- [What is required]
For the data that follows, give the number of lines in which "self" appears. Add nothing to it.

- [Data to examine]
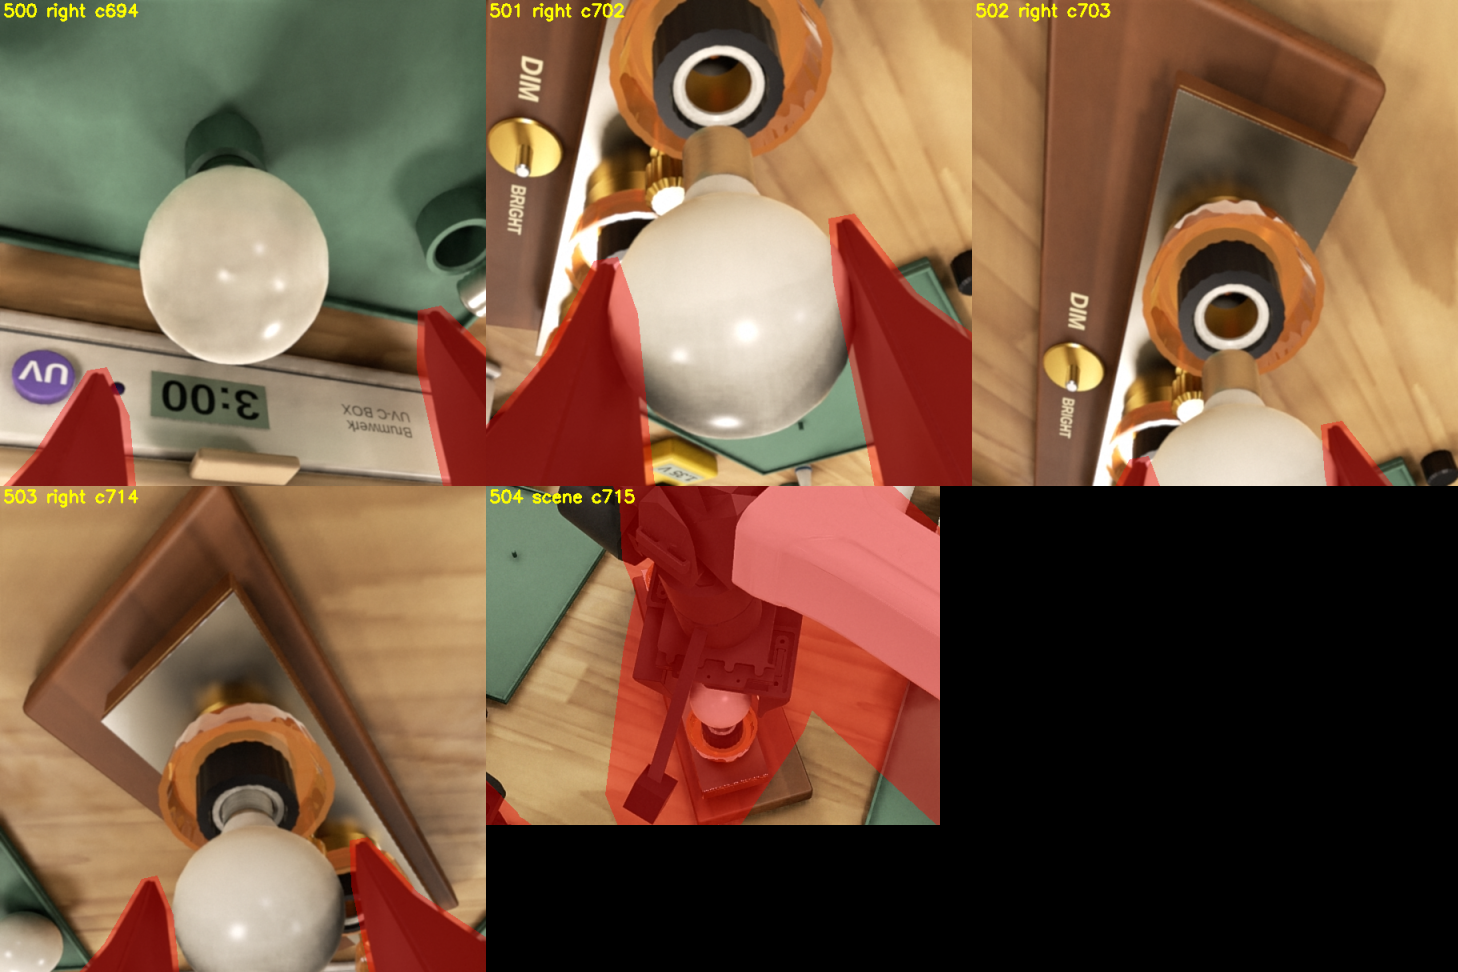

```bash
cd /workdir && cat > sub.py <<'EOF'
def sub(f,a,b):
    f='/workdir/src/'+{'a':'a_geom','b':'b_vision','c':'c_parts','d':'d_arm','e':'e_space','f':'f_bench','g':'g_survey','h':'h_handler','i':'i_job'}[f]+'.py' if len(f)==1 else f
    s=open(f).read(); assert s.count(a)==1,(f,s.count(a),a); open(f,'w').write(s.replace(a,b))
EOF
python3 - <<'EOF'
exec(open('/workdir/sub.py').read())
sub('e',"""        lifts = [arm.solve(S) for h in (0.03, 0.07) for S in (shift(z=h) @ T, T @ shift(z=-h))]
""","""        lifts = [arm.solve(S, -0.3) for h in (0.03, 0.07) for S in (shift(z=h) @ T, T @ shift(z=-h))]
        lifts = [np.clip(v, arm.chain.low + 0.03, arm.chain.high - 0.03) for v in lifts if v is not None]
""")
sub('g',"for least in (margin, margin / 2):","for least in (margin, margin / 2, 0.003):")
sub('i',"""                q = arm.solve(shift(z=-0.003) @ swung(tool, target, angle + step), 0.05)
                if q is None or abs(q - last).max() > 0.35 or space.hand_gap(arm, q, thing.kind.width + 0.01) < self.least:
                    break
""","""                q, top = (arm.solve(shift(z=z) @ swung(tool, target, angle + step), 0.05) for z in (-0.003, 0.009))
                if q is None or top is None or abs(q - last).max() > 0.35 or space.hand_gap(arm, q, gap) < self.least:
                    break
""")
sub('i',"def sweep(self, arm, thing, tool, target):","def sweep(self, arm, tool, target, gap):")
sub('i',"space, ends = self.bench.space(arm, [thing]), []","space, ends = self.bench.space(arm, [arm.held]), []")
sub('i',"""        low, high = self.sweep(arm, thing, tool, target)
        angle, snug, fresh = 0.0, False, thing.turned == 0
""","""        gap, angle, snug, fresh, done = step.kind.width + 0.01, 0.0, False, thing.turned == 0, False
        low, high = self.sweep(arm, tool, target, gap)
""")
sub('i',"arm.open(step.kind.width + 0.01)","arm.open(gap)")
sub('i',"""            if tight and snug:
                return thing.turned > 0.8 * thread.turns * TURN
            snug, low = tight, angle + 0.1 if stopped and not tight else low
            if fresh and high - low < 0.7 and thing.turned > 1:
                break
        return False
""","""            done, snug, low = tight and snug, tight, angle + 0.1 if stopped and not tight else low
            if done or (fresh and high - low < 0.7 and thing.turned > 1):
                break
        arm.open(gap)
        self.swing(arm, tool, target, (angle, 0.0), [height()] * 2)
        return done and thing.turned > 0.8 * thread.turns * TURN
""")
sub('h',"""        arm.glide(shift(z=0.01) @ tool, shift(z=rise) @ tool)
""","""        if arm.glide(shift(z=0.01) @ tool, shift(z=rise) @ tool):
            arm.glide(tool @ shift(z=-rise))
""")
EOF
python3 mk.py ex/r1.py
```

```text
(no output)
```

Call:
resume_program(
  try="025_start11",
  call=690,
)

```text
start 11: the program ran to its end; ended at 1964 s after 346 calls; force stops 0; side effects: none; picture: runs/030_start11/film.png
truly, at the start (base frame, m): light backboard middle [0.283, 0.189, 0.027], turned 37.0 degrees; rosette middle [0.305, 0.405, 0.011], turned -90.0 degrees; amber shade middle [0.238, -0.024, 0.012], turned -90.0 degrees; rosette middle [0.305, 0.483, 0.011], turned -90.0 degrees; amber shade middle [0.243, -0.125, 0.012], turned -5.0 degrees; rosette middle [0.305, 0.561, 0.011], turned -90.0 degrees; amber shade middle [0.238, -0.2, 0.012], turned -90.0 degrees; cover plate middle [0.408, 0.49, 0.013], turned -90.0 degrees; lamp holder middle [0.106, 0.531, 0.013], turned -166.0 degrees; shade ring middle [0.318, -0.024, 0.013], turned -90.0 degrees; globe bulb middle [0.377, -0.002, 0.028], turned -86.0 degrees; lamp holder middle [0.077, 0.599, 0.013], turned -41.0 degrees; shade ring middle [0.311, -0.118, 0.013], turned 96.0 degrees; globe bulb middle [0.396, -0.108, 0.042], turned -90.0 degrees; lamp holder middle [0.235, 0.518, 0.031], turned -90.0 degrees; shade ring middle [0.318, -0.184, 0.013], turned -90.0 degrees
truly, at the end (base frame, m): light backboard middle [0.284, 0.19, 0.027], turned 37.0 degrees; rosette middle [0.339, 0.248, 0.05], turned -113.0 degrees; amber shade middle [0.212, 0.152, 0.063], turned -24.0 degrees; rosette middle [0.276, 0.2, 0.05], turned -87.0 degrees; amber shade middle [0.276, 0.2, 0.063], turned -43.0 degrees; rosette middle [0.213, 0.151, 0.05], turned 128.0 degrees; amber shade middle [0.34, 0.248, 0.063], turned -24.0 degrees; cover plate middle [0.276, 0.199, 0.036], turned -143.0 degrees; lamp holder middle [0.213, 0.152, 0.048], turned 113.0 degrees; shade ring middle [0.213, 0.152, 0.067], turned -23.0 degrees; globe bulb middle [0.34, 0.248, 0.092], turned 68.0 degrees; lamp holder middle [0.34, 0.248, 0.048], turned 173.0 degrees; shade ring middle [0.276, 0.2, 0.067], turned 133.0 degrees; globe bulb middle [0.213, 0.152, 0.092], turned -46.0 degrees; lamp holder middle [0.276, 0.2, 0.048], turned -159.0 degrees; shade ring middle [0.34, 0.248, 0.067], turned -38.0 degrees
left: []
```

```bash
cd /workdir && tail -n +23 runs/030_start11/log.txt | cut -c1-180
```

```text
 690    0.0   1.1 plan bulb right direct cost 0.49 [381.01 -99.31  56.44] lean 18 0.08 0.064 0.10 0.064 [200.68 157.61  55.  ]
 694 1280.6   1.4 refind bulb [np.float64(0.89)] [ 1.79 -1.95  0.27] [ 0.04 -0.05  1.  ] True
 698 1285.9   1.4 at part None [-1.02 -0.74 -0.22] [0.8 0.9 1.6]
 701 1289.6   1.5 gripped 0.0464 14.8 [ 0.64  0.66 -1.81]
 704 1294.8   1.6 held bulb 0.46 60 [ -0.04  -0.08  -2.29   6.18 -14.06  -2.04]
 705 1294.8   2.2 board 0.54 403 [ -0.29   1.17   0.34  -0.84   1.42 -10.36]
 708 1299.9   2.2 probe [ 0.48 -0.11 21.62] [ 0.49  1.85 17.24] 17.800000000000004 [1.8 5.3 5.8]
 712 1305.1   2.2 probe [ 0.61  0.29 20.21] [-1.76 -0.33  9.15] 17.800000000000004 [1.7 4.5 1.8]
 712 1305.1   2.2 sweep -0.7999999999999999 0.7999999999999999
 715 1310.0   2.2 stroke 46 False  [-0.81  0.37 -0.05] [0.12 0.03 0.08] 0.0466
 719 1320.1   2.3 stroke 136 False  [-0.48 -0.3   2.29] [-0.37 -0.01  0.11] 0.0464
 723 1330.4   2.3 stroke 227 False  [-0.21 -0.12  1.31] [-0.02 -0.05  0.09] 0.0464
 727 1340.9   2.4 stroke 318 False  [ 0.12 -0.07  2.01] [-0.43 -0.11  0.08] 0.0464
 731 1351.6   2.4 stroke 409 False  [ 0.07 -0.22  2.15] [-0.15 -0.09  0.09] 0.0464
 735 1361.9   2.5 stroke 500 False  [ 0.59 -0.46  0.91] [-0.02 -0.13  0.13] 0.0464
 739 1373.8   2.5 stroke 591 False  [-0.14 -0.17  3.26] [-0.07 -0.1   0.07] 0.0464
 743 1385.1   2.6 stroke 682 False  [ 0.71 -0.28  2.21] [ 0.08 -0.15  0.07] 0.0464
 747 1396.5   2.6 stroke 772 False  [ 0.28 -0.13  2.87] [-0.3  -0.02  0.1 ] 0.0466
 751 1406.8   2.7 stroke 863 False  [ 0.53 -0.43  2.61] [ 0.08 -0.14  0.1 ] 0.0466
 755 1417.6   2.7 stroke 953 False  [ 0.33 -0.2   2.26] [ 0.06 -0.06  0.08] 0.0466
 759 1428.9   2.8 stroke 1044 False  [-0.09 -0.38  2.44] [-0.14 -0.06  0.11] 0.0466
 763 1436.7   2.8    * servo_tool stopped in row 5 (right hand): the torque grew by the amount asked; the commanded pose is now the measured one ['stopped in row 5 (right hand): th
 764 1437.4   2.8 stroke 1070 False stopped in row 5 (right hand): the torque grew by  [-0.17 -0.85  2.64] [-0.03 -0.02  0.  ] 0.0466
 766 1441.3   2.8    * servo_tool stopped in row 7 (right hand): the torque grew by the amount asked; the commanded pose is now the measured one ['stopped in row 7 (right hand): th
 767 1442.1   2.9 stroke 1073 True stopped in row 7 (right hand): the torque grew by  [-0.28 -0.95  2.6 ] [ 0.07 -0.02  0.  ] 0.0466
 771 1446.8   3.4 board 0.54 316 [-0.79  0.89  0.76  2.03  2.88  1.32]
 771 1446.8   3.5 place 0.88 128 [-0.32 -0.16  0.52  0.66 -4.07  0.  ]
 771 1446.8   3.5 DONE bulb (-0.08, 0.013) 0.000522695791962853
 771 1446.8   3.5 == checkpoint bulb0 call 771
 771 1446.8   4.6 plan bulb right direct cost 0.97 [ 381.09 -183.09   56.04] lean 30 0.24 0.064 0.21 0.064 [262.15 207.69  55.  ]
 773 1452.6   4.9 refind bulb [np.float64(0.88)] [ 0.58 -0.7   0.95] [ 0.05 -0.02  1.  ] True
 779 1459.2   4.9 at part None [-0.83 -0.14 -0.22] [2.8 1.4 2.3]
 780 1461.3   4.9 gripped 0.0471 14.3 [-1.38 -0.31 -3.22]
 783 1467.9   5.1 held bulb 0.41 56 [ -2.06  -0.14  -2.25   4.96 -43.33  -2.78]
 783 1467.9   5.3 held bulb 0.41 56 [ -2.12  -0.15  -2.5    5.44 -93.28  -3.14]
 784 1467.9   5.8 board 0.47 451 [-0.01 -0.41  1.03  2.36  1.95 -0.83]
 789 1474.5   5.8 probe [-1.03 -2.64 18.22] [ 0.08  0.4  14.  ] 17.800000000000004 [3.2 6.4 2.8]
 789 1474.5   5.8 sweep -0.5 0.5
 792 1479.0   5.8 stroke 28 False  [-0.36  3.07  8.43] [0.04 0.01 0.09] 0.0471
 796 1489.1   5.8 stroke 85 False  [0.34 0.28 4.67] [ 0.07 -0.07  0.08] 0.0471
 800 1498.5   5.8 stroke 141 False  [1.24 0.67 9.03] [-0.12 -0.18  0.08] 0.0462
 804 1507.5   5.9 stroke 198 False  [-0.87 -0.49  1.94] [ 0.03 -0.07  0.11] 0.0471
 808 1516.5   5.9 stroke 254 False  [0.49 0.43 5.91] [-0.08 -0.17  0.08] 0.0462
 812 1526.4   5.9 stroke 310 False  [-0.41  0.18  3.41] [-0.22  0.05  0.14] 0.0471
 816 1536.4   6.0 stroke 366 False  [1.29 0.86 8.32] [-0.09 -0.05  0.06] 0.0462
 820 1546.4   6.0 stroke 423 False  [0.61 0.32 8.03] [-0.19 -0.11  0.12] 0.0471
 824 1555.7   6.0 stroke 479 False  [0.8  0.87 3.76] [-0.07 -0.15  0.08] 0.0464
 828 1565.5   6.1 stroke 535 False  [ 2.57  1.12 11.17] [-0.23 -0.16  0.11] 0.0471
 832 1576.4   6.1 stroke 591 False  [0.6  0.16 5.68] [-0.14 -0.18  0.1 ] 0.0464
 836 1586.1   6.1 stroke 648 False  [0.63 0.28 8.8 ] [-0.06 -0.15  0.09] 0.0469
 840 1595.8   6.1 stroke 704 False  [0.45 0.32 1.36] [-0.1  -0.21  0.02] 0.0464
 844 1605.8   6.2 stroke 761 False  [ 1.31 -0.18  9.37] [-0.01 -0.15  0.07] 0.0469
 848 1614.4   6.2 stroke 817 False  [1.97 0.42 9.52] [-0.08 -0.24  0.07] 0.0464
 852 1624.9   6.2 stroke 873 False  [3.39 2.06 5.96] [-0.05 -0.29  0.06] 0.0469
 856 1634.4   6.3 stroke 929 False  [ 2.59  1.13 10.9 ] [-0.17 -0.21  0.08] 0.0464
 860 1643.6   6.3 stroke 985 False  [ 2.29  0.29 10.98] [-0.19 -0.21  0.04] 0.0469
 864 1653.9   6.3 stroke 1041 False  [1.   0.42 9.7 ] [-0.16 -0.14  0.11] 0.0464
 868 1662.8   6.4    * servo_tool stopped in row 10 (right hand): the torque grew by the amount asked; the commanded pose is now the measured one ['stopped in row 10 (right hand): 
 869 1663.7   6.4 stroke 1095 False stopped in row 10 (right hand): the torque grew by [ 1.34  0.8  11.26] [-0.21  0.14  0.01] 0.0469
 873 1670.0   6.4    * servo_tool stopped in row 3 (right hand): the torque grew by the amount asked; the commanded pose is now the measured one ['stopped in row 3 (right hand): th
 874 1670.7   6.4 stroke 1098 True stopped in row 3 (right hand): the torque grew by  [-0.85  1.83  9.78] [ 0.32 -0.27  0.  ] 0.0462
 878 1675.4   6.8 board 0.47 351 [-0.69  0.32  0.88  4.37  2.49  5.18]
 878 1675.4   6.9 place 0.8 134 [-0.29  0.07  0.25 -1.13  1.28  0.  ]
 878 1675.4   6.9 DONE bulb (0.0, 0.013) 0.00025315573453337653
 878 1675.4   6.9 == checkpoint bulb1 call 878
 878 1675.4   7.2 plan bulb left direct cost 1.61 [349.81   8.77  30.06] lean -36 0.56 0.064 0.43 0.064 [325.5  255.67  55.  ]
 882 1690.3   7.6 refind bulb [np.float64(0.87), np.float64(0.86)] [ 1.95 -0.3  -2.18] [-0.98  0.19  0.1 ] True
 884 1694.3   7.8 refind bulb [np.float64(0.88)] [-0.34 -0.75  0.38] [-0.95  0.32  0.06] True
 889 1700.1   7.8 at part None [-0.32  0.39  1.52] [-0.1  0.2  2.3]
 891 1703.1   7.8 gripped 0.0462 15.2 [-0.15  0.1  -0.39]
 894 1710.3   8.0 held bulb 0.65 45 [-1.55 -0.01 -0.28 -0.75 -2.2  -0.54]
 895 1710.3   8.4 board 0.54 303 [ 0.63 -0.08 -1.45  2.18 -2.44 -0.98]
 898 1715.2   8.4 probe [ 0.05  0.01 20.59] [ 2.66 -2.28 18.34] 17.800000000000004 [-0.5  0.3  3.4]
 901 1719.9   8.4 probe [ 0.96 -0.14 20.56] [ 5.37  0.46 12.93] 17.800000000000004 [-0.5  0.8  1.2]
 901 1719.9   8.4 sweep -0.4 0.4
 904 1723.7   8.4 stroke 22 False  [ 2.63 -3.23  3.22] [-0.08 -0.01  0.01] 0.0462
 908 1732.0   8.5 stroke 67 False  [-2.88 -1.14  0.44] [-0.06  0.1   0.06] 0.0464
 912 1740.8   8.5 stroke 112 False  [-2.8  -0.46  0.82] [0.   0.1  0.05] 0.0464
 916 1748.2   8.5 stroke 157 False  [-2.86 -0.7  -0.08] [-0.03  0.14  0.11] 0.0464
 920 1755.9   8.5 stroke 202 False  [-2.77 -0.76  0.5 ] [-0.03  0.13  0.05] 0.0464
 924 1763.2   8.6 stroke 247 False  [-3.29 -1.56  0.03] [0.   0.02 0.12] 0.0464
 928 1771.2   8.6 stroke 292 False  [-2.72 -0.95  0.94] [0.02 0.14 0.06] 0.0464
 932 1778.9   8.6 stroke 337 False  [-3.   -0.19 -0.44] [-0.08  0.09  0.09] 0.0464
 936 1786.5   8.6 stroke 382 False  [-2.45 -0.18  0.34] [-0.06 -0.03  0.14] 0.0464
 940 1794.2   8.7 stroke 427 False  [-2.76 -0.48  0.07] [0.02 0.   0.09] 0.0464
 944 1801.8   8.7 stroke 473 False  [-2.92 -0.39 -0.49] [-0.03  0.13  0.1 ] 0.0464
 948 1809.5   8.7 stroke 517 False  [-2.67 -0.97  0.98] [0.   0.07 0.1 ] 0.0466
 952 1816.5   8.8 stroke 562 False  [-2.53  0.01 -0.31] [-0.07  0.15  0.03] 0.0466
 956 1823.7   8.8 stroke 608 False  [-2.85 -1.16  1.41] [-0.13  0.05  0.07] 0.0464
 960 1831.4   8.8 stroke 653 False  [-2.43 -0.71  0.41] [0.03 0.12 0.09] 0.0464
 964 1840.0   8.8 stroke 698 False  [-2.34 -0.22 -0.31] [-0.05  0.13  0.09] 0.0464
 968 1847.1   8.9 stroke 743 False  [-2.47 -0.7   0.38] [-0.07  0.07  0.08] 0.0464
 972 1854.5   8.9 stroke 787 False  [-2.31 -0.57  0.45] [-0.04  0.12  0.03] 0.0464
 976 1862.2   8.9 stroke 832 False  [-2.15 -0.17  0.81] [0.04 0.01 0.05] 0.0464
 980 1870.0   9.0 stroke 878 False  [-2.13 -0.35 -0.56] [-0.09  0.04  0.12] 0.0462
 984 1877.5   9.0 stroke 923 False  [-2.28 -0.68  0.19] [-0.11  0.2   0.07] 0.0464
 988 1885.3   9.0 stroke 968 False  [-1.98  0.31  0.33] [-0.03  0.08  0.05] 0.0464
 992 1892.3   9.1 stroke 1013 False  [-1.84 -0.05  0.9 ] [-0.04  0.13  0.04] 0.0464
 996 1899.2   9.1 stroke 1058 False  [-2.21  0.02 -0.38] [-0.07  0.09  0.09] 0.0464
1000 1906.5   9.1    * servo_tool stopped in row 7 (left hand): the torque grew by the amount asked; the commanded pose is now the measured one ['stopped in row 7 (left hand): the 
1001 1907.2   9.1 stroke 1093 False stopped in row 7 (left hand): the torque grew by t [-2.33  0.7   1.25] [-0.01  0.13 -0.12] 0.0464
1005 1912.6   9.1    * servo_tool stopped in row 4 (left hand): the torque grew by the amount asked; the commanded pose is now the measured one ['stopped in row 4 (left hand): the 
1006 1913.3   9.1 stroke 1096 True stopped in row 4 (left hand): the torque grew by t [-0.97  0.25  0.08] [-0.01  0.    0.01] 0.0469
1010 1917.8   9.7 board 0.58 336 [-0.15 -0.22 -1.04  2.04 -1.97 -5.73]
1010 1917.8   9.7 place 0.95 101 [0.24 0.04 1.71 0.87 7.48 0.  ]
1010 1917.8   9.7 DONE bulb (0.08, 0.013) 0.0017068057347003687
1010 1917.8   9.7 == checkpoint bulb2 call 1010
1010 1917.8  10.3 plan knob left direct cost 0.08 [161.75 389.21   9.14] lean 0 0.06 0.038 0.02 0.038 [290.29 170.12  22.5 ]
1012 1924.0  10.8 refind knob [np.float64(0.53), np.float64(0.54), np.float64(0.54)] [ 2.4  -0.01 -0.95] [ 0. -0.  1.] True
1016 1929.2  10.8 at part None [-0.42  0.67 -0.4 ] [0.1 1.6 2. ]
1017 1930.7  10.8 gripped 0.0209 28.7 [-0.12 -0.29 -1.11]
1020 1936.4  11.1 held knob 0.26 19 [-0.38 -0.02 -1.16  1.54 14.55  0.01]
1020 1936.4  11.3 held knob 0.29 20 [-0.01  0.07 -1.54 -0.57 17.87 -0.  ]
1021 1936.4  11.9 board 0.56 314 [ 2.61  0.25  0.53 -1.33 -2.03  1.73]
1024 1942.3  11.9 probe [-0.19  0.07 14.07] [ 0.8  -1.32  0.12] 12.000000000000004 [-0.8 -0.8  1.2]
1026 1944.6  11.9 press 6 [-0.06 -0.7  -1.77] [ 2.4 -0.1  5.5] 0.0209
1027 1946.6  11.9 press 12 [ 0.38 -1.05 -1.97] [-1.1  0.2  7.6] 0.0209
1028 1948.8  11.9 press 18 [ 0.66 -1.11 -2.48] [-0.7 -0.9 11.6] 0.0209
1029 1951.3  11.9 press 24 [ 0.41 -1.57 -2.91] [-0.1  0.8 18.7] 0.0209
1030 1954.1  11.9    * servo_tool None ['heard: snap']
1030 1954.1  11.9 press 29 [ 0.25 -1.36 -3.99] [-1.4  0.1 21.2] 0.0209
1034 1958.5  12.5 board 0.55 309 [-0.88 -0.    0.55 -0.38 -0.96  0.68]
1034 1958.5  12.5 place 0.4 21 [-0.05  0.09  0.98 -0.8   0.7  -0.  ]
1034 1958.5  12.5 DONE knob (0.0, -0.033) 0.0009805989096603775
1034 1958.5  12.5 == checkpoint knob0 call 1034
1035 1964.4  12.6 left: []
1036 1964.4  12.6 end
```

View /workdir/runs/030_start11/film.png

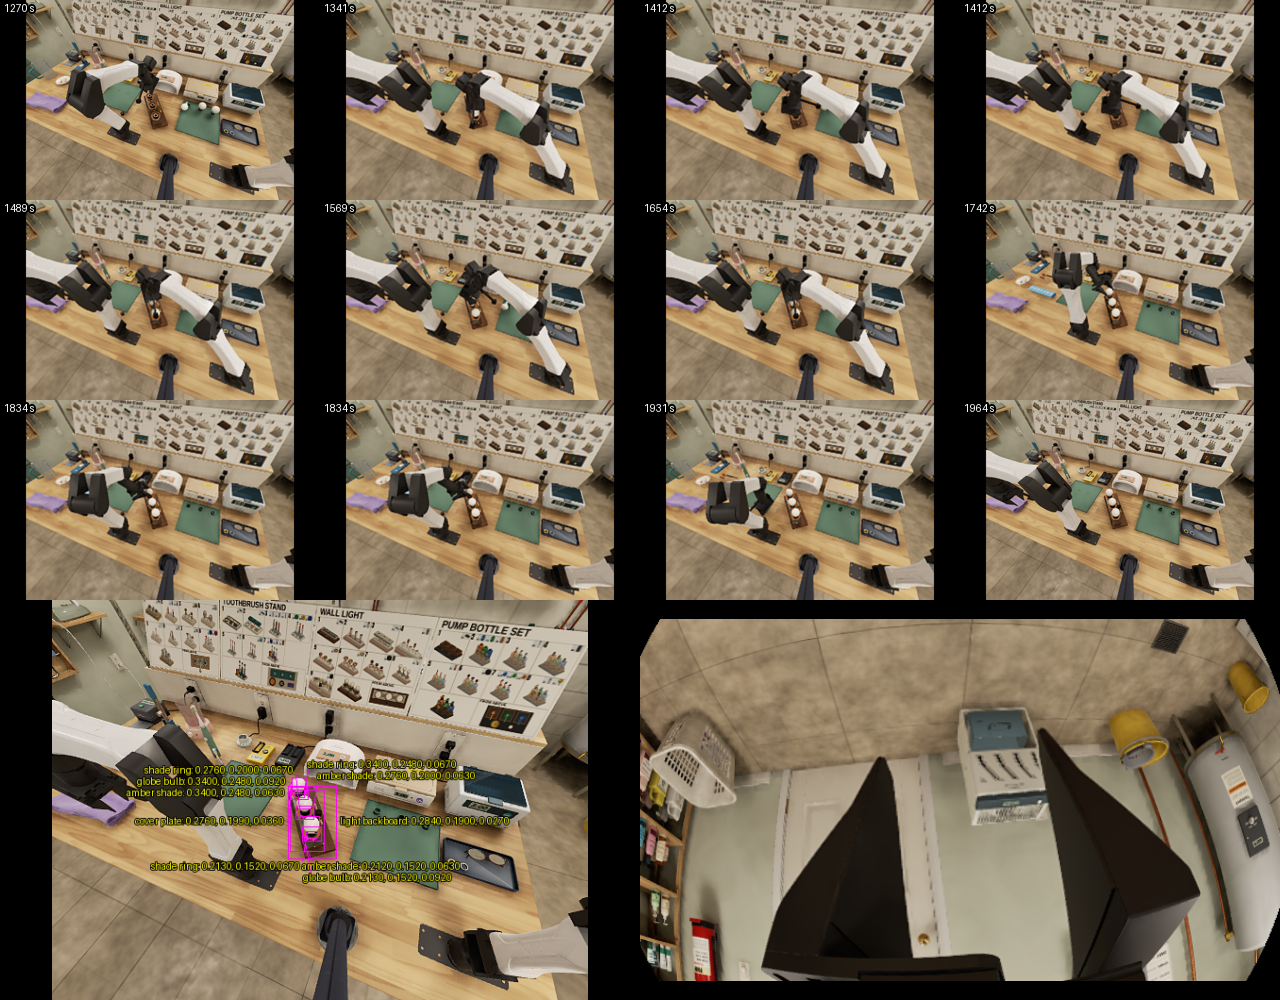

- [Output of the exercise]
7